An object is moved along the central axis of a thin lens while the lateral magnification m is measured. Figure 34-43 gives m versus object distance p out to p_s. What is the magnification of the object when the object is p=14 cmfrom the lens?

• Horizontal scale, p_s = 8 cm

• Object distance, p = 14 cm.

By using the thin lens equation and the formula for magnification, we can find the magnification when object is at 14.0 cm from the lens.

Formula:

Magnification,$\mathrm{m}=-\frac{\mathrm{i}}{\mathrm{p}}$

Thin lens equation, $\frac{1}{\mathrm{f}}=\frac{1}{\mathrm{p}}+\frac{1}{\mathrm{i}}$

Here f is the focal length, i is the image distance, p is the object distance, m is the magnification.

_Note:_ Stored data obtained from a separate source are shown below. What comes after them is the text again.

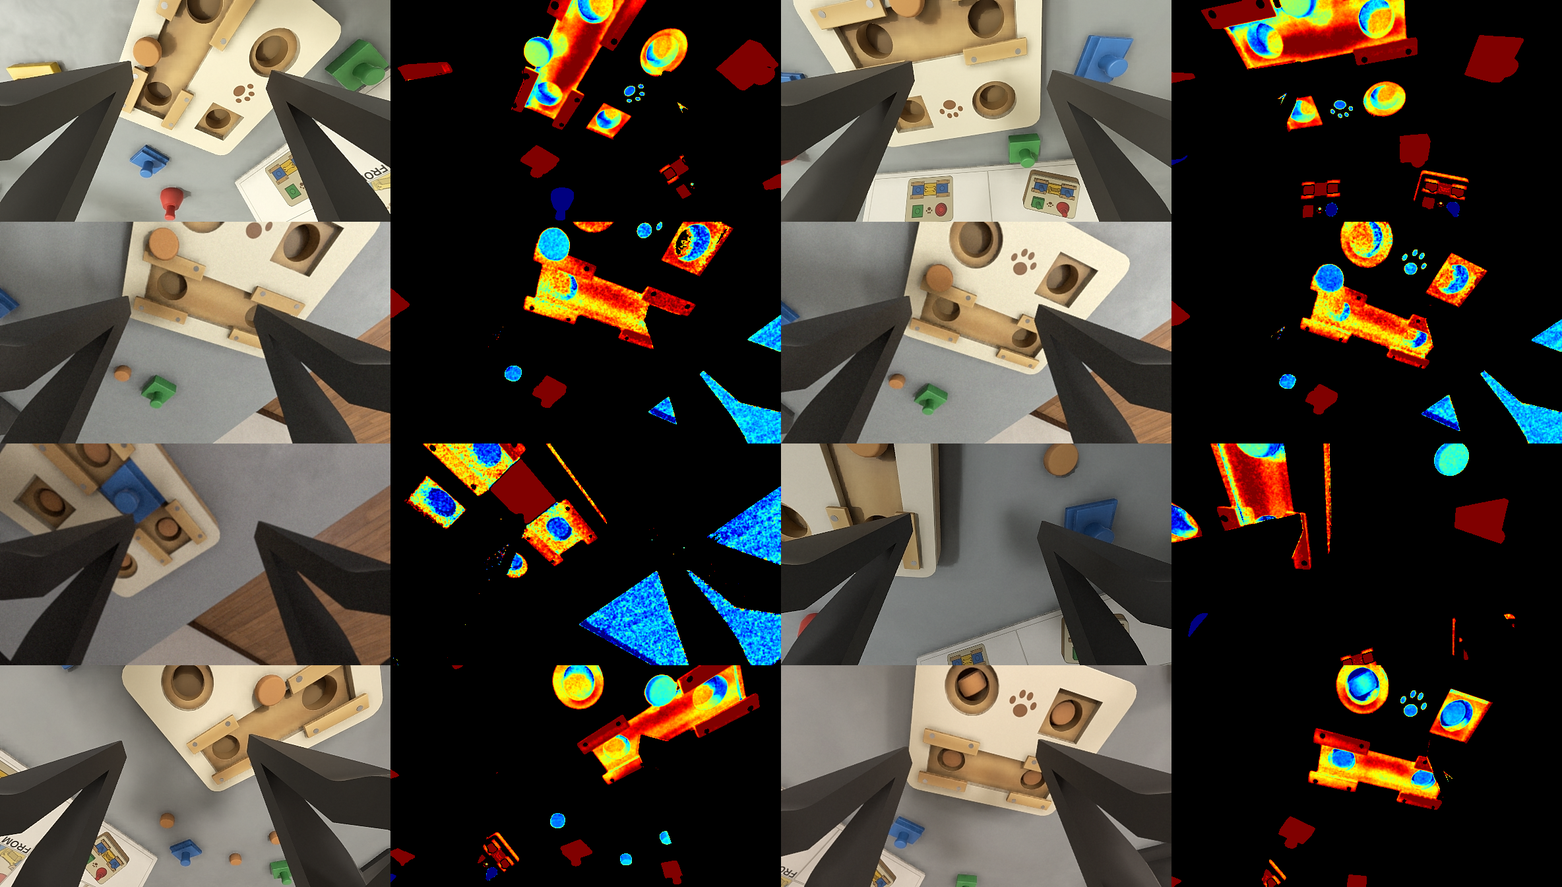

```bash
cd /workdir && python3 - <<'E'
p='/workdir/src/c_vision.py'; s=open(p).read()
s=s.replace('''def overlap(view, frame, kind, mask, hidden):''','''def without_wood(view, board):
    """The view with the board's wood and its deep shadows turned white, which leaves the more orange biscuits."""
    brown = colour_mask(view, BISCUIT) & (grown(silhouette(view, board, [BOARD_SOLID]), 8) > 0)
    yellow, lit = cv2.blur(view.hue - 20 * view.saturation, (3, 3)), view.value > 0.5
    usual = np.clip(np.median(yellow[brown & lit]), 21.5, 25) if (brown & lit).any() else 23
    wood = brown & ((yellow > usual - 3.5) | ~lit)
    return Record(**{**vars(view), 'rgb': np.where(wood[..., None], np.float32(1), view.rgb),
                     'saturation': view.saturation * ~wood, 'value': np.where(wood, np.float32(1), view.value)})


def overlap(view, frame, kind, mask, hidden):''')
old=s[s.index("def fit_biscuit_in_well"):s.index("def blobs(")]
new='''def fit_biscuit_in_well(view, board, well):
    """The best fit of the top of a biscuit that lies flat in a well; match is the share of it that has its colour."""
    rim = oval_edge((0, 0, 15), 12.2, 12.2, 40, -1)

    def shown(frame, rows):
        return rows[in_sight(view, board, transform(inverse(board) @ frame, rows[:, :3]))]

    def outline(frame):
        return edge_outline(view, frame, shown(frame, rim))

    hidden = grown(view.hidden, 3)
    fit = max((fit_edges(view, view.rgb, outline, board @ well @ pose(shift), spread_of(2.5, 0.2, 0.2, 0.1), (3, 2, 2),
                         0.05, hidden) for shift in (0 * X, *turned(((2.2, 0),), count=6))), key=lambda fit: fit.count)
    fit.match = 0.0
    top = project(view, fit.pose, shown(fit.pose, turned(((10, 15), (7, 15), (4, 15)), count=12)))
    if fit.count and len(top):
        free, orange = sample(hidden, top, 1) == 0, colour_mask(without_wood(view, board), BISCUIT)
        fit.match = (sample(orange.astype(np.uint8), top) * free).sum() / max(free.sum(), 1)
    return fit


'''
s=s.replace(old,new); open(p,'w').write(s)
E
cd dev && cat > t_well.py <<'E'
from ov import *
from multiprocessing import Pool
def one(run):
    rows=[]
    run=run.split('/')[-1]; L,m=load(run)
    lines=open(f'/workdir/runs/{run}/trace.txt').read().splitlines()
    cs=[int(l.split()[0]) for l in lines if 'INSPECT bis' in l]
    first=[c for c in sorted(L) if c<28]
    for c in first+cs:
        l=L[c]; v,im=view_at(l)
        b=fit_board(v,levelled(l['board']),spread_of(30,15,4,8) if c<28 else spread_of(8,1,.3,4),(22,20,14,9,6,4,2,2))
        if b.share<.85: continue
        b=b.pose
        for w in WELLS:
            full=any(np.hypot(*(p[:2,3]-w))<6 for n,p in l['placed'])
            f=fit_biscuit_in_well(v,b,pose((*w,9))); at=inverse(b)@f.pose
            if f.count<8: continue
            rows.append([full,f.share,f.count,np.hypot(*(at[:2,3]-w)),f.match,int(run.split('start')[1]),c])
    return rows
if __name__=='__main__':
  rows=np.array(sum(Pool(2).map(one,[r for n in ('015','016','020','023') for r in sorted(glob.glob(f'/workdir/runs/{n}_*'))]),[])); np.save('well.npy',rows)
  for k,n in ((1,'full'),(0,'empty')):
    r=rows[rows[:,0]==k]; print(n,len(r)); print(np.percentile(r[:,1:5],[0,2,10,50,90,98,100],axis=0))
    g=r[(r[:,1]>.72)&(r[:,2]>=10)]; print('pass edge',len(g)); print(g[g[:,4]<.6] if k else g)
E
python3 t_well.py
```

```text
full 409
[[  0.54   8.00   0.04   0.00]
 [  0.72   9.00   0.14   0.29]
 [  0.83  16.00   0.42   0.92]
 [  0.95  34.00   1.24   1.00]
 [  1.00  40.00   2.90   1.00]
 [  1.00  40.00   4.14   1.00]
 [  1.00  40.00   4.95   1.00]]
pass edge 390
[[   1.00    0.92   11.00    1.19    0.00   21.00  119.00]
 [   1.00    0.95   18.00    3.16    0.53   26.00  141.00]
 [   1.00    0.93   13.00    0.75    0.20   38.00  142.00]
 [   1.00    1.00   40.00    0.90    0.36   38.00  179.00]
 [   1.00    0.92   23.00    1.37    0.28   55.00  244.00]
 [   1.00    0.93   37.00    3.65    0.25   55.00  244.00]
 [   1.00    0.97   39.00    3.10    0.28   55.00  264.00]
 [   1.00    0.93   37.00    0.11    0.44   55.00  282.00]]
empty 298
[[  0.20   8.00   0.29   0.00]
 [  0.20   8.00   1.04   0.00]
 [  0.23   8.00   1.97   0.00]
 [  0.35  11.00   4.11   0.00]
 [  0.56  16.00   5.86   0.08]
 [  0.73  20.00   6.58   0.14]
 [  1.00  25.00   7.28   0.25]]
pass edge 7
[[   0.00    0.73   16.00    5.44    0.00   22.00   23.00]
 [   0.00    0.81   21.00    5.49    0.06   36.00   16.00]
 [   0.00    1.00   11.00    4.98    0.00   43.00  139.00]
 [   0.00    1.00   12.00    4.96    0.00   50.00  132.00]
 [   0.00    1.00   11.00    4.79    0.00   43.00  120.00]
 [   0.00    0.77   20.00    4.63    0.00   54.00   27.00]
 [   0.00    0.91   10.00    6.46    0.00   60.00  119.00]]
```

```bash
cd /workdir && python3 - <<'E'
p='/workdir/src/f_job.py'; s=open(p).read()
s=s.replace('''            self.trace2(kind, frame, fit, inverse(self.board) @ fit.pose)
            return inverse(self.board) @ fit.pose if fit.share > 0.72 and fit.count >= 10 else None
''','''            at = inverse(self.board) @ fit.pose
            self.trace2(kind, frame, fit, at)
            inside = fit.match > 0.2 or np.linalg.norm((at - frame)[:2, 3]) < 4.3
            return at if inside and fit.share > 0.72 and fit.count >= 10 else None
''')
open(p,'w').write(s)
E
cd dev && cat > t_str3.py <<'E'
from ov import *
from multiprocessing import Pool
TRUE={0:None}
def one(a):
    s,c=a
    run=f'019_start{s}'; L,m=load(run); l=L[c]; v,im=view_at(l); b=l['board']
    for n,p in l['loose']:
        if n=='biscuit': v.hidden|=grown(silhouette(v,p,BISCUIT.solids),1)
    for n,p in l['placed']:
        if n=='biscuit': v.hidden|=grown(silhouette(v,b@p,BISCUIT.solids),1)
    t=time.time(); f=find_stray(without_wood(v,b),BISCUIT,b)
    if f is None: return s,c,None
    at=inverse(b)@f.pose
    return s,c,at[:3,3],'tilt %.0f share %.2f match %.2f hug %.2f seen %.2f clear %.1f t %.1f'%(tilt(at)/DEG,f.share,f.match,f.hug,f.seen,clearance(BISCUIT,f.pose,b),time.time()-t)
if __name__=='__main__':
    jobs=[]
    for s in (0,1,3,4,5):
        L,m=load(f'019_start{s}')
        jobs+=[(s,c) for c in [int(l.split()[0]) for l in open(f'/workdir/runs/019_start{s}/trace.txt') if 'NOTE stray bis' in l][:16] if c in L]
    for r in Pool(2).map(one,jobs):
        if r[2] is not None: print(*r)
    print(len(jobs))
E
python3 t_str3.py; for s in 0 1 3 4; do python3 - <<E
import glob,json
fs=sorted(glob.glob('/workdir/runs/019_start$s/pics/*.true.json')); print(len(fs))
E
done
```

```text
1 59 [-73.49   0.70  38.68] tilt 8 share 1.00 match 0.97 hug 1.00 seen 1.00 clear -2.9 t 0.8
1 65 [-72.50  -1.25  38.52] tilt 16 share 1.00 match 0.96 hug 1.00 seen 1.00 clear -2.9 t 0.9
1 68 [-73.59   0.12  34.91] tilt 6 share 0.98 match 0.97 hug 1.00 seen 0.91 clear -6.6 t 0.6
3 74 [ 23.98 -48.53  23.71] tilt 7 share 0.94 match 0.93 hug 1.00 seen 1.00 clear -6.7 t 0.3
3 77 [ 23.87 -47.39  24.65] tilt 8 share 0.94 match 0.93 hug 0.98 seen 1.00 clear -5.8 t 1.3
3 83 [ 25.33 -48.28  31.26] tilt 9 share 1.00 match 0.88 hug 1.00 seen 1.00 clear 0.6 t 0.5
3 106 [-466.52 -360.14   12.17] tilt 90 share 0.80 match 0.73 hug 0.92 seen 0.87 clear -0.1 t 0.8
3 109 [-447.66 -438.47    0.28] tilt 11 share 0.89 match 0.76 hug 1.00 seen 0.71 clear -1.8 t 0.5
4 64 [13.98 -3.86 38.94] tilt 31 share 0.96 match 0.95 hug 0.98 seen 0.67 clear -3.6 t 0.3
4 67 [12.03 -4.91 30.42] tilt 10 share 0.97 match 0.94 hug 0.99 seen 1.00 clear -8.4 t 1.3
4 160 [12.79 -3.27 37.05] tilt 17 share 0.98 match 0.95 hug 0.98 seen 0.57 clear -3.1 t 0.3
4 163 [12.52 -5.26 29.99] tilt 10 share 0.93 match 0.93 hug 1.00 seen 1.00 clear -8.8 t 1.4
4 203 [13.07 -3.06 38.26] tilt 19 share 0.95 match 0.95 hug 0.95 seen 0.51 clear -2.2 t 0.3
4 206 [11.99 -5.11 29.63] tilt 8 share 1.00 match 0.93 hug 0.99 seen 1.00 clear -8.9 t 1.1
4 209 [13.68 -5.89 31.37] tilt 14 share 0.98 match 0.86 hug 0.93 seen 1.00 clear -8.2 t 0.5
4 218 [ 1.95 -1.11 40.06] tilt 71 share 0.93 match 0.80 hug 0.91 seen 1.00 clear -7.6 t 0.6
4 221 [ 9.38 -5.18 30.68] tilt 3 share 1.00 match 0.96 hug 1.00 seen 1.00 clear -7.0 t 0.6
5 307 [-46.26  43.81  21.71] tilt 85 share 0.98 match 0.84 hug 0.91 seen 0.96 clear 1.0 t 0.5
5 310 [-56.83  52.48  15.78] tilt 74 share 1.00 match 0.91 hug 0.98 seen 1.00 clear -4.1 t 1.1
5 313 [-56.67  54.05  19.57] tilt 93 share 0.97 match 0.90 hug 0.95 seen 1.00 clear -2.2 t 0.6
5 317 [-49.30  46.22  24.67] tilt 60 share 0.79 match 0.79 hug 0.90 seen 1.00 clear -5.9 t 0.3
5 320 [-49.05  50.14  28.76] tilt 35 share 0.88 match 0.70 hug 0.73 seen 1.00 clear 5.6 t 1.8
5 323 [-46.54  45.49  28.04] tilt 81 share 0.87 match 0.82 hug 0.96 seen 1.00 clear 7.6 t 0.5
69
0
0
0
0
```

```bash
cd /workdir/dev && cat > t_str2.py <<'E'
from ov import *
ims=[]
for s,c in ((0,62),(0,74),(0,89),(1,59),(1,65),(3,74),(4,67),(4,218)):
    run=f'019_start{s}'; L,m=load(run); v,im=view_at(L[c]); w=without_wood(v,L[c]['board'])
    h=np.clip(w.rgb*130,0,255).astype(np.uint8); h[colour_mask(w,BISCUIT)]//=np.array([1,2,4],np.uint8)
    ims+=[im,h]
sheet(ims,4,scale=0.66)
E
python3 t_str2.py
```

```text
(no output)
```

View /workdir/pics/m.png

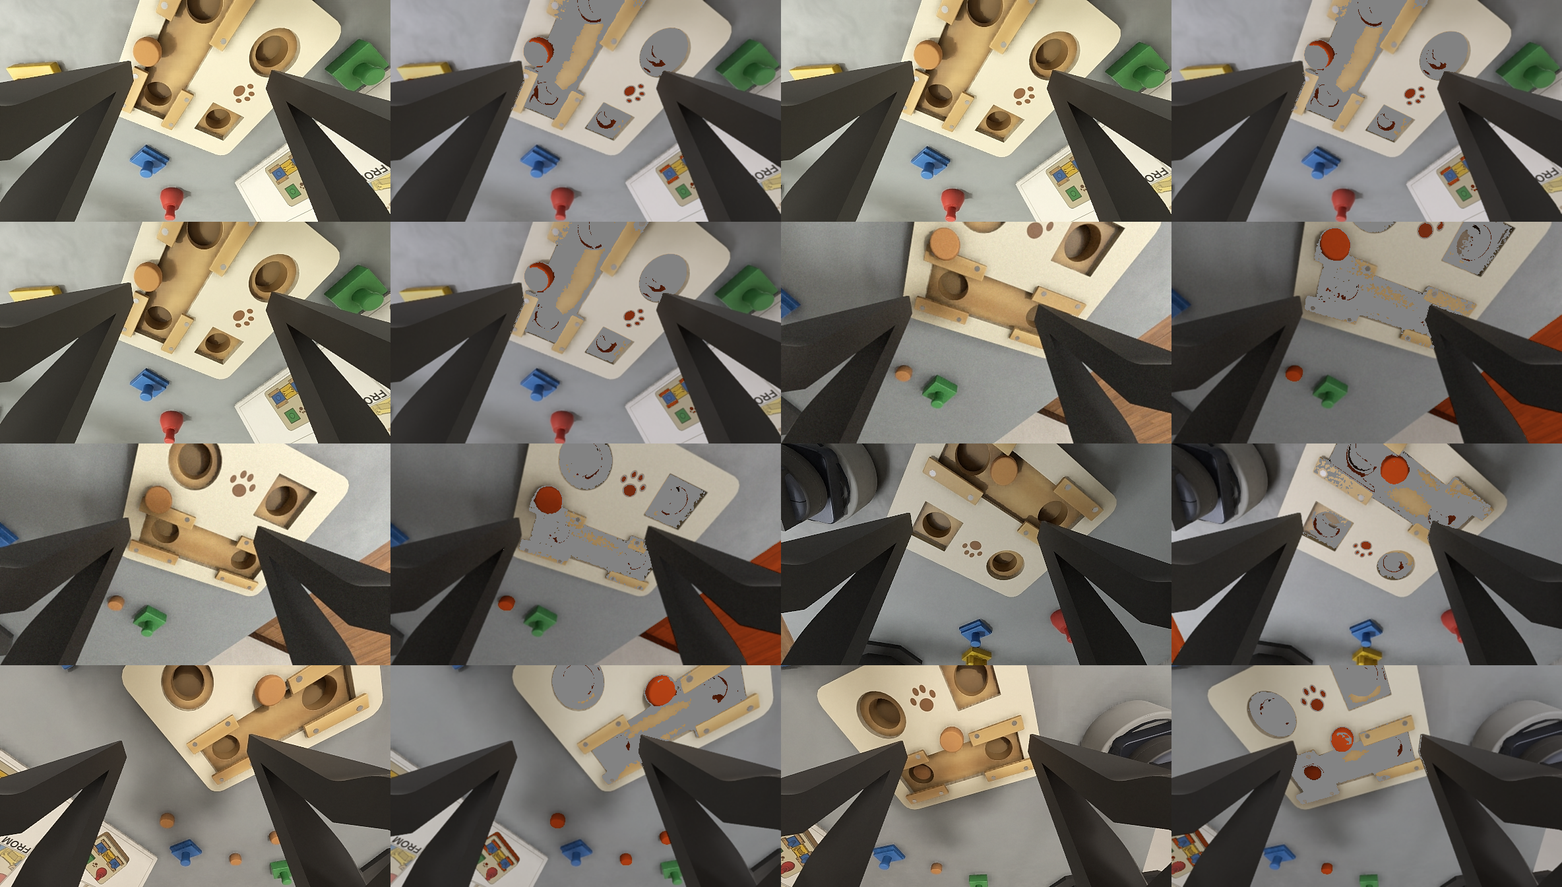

Since the magnification is given by,

$$\begin{gathered} \mathrm{m}=-\frac{\mathrm{i}}{\mathrm{p}} \\ \mathrm{i}=-\mathrm{m}\times \mathrm{p} \end{gathered}$$

From the graph, we can say that, at p = 5 cm, m = 2 cm

Therefore,

$$\begin{gathered} \mathrm{i}=-\left(2\right)\times \left(5\right) \\ =-10.0\mathrm{cm} \end{gathered}$$

Now, we have to find the focal length.

Thin lens equation is given as

$$\begin{gathered} \frac{1}{\mathrm{f}}=\frac{1}{\mathrm{p}}+\frac{1}{\mathrm{i}} \\ =\frac{1}{5}+\frac{1}{-10} \end{gathered}$$

Hence,

f = 10.0 cm

Now, we have to find the image distance, with the same focal length and when object is at a distance p = 14cm.

Thus,

$$\begin{gathered} \frac{1}{\mathrm{f}}=\frac{1}{\mathrm{p}}+\frac{1}{\mathrm{i}} \\ \frac{1}{10}=\frac{1}{14}+\frac{1}{\mathrm{i}} \\ \frac{1}{\mathrm{i}}=\frac{1}{10}-\frac{1}{14} \\ \frac{1}{\mathrm{i}}=0.0286 \\ \mathrm{i}=35\mathrm{cm} \end{gathered}$$

Now, using this image distance and given object distance, the magnification is

$$\begin{gathered} \mathrm{m}=-\frac{\mathrm{i}}{\mathrm{p}} \\ =-\frac{35}{14} \\ =-2.5 \end{gathered}$$

Therefore the magnification of the object when it is at 14 cm from the lens is m = -2.5.